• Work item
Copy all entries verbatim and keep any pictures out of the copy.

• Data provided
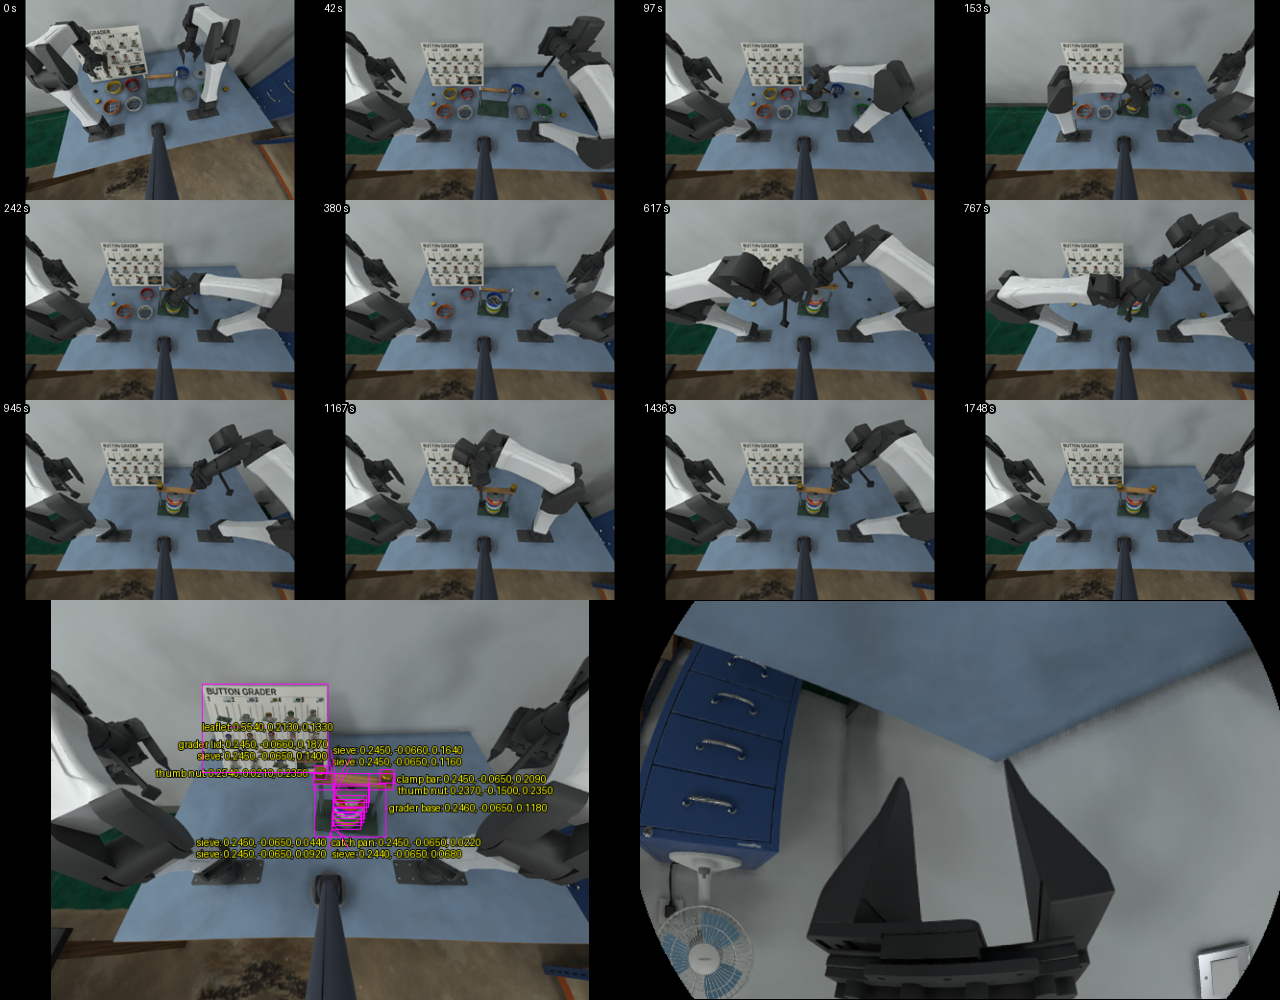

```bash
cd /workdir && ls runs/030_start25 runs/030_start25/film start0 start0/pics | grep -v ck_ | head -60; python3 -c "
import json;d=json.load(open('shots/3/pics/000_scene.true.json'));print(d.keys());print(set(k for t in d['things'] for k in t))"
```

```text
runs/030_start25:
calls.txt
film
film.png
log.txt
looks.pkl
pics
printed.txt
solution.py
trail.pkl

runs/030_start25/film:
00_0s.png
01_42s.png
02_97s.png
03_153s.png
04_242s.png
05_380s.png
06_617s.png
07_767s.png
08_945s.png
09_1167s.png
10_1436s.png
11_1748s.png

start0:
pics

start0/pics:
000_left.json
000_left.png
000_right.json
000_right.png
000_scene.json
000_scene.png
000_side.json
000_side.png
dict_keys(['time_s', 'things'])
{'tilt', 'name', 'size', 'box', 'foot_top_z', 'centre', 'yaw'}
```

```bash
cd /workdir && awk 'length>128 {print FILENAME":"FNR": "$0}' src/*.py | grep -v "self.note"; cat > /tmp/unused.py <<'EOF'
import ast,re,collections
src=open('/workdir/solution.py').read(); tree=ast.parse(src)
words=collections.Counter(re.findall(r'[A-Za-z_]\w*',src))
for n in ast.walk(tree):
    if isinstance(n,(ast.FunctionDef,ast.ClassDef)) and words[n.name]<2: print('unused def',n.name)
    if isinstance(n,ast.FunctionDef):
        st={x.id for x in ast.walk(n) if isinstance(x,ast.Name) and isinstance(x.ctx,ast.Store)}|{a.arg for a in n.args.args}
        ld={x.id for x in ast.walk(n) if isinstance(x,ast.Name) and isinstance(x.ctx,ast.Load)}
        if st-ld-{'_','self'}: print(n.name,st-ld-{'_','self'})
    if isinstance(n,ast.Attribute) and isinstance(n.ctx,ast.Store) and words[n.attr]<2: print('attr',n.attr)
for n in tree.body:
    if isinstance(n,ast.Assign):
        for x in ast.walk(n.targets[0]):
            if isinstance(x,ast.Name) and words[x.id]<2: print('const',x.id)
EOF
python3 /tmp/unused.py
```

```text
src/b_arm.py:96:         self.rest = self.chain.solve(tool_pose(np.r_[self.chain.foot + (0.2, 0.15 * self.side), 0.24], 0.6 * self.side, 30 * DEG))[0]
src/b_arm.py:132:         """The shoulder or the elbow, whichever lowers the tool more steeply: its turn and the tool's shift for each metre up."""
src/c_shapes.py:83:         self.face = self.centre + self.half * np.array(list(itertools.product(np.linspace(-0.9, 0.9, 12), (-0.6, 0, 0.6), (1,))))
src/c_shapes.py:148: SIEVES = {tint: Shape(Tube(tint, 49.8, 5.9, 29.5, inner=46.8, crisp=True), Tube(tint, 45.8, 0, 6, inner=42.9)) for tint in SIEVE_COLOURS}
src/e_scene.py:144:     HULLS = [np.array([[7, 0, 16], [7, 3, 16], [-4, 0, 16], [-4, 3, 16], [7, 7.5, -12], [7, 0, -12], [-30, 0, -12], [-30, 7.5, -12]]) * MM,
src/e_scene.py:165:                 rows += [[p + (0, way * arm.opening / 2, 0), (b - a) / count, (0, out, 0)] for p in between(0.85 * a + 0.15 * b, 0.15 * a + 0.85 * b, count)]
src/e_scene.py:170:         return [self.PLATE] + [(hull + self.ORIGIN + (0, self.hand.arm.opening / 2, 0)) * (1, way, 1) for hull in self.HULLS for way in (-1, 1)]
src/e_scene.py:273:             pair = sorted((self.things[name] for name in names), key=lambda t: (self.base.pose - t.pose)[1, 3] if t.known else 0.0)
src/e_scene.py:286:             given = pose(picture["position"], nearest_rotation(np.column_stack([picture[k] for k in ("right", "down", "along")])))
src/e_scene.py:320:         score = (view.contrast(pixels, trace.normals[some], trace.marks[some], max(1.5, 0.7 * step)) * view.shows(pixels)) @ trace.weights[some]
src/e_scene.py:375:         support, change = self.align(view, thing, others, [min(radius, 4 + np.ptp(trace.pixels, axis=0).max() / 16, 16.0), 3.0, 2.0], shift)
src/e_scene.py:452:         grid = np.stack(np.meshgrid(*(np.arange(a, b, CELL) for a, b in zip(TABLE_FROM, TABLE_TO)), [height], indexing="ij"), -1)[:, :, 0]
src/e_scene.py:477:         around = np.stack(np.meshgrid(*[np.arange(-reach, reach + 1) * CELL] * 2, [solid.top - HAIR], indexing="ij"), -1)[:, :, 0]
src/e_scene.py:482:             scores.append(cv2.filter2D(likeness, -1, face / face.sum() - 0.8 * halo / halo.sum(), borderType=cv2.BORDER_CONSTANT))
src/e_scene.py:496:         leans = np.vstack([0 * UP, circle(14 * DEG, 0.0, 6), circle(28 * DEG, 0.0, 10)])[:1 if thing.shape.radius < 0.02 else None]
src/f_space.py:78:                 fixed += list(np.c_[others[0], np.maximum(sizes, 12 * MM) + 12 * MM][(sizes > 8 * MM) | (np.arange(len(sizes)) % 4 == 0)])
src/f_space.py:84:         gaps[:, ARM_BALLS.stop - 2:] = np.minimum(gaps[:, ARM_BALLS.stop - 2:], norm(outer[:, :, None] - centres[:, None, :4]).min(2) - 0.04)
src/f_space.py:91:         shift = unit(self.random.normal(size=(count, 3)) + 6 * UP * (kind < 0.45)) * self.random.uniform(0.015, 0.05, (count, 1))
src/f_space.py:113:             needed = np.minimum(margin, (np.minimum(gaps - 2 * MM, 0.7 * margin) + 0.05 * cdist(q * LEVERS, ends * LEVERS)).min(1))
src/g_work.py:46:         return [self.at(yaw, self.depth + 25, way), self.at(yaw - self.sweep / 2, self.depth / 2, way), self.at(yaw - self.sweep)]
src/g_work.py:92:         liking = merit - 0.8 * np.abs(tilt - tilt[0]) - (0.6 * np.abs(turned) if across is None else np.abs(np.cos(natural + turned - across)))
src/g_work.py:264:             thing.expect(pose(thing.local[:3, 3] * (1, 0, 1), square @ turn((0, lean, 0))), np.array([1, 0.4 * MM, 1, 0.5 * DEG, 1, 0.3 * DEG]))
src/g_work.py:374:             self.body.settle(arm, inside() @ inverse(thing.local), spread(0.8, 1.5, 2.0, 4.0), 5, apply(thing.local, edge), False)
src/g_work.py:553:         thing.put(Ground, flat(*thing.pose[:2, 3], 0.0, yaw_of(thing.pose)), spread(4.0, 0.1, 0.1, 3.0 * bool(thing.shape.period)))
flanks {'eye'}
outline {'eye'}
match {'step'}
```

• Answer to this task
```bash
cd /workdir && ls runs/030_start25 runs/030_start25/film start0 start0/pics | grep -v ck_ | head -60; python3 -c "
import json;d=json.load(open('shots/3/pics/000_scene.true.json'));print(d.keys());print(set(k for t in d['things'] for k in t))"
```

```text
runs/030_start25:
calls.txt
film
film.png
log.txt
looks.pkl
pics
printed.txt
solution.py
trail.pkl

runs/030_start25/film:
00_0s.png
01_42s.png
02_97s.png
03_153s.png
04_242s.png
05_380s.png
06_617s.png
07_767s.png
08_945s.png
09_1167s.png
10_1436s.png
11_1748s.png

start0:
pics

start0/pics:
000_left.json
000_left.png
000_right.json
000_right.png
000_scene.json
000_scene.png
000_side.json
000_side.png
dict_keys(['time_s', 'things'])
{'tilt', 'name', 'size', 'box', 'foot_top_z', 'centre', 'yaw'}
```

```bash
cd /workdir && awk 'length>128 {print FILENAME":"FNR": "$0}' src/*.py | grep -v "self.note"; cat > /tmp/unused.py <<'EOF'
import ast,re,collections
src=open('/workdir/solution.py').read(); tree=ast.parse(src)
words=collections.Counter(re.findall(r'[A-Za-z_]\w*',src))
for n in ast.walk(tree):
    if isinstance(n,(ast.FunctionDef,ast.ClassDef)) and words[n.name]<2: print('unused def',n.name)
    if isinstance(n,ast.FunctionDef):
        st={x.id for x in ast.walk(n) if isinstance(x,ast.Name) and isinstance(x.ctx,ast.Store)}|{a.arg for a in n.args.args}
        ld={x.id for x in ast.walk(n) if isinstance(x,ast.Name) and isinstance(x.ctx,ast.Load)}
        if st-ld-{'_','self'}: print(n.name,st-ld-{'_','self'})
    if isinstance(n,ast.Attribute) and isinstance(n.ctx,ast.Store) and words[n.attr]<2: print('attr',n.attr)
for n in tree.body:
    if isinstance(n,ast.Assign):
        for x in ast.walk(n.targets[0]):
            if isinstance(x,ast.Name) and words[x.id]<2: print('const',x.id)
EOF
python3 /tmp/unused.py
```

```text
src/b_arm.py:96:         self.rest = self.chain.solve(tool_pose(np.r_[self.chain.foot + (0.2, 0.15 * self.side), 0.24], 0.6 * self.side, 30 * DEG))[0]
src/b_arm.py:132:         """The shoulder or the elbow, whichever lowers the tool more steeply: its turn and the tool's shift for each metre up."""
src/c_shapes.py:83:         self.face = self.centre + self.half * np.array(list(itertools.product(np.linspace(-0.9, 0.9, 12), (-0.6, 0, 0.6), (1,))))
src/c_shapes.py:148: SIEVES = {tint: Shape(Tube(tint, 49.8, 5.9, 29.5, inner=46.8, crisp=True), Tube(tint, 45.8, 0, 6, inner=42.9)) for tint in SIEVE_COLOURS}
src/e_scene.py:144:     HULLS = [np.array([[7, 0, 16], [7, 3, 16], [-4, 0, 16], [-4, 3, 16], [7, 7.5, -12], [7, 0, -12], [-30, 0, -12], [-30, 7.5, -12]]) * MM,
src/e_scene.py:165:                 rows += [[p + (0, way * arm.opening / 2, 0), (b - a) / count, (0, out, 0)] for p in between(0.85 * a + 0.15 * b, 0.15 * a + 0.85 * b, count)]
src/e_scene.py:170:         return [self.PLATE] + [(hull + self.ORIGIN + (0, self.hand.arm.opening / 2, 0)) * (1, way, 1) for hull in self.HULLS for way in (-1, 1)]
src/e_scene.py:273:             pair = sorted((self.things[name] for name in names), key=lambda t: (self.base.pose - t.pose)[1, 3] if t.known else 0.0)
src/e_scene.py:286:             given = pose(picture["position"], nearest_rotation(np.column_stack([picture[k] for k in ("right", "down", "along")])))
src/e_scene.py:320:         score = (view.contrast(pixels, trace.normals[some], trace.marks[some], max(1.5, 0.7 * step)) * view.shows(pixels)) @ trace.weights[some]
src/e_scene.py:375:         support, change = self.align(view, thing, others, [min(radius, 4 + np.ptp(trace.pixels, axis=0).max() / 16, 16.0), 3.0, 2.0], shift)
src/e_scene.py:452:         grid = np.stack(np.meshgrid(*(np.arange(a, b, CELL) for a, b in zip(TABLE_FROM, TABLE_TO)), [height], indexing="ij"), -1)[:, :, 0]
src/e_scene.py:477:         around = np.stack(np.meshgrid(*[np.arange(-reach, reach + 1) * CELL] * 2, [solid.top - HAIR], indexing="ij"), -1)[:, :, 0]
src/e_scene.py:482:             scores.append(cv2.filter2D(likeness, -1, face / face.sum() - 0.8 * halo / halo.sum(), borderType=cv2.BORDER_CONSTANT))
src/e_scene.py:496:         leans = np.vstack([0 * UP, circle(14 * DEG, 0.0, 6), circle(28 * DEG, 0.0, 10)])[:1 if thing.shape.radius < 0.02 else None]
src/f_space.py:78:                 fixed += list(np.c_[others[0], np.maximum(sizes, 12 * MM) + 12 * MM][(sizes > 8 * MM) | (np.arange(len(sizes)) % 4 == 0)])
src/f_space.py:84:         gaps[:, ARM_BALLS.stop - 2:] = np.minimum(gaps[:, ARM_BALLS.stop - 2:], norm(outer[:, :, None] - centres[:, None, :4]).min(2) - 0.04)
src/f_space.py:91:         shift = unit(self.random.normal(size=(count, 3)) + 6 * UP * (kind < 0.45)) * self.random.uniform(0.015, 0.05, (count, 1))
src/f_space.py:113:             needed = np.minimum(margin, (np.minimum(gaps - 2 * MM, 0.7 * margin) + 0.05 * cdist(q * LEVERS, ends * LEVERS)).min(1))
src/g_work.py:46:         return [self.at(yaw, self.depth + 25, way), self.at(yaw - self.sweep / 2, self.depth / 2, way), self.at(yaw - self.sweep)]
src/g_work.py:92:         liking = merit - 0.8 * np.abs(tilt - tilt[0]) - (0.6 * np.abs(turned) if across is None else np.abs(np.cos(natural + turned - across)))
src/g_work.py:264:             thing.expect(pose(thing.local[:3, 3] * (1, 0, 1), square @ turn((0, lean, 0))), np.array([1, 0.4 * MM, 1, 0.5 * DEG, 1, 0.3 * DEG]))
src/g_work.py:374:             self.body.settle(arm, inside() @ inverse(thing.local), spread(0.8, 1.5, 2.0, 4.0), 5, apply(thing.local, edge), False)
src/g_work.py:553:         thing.put(Ground, flat(*thing.pose[:2, 3], 0.0, yaw_of(thing.pose)), spread(4.0, 0.1, 0.1, 3.0 * bool(thing.shape.period)))
flanks {'eye'}
outline {'eye'}
match {'step'}
```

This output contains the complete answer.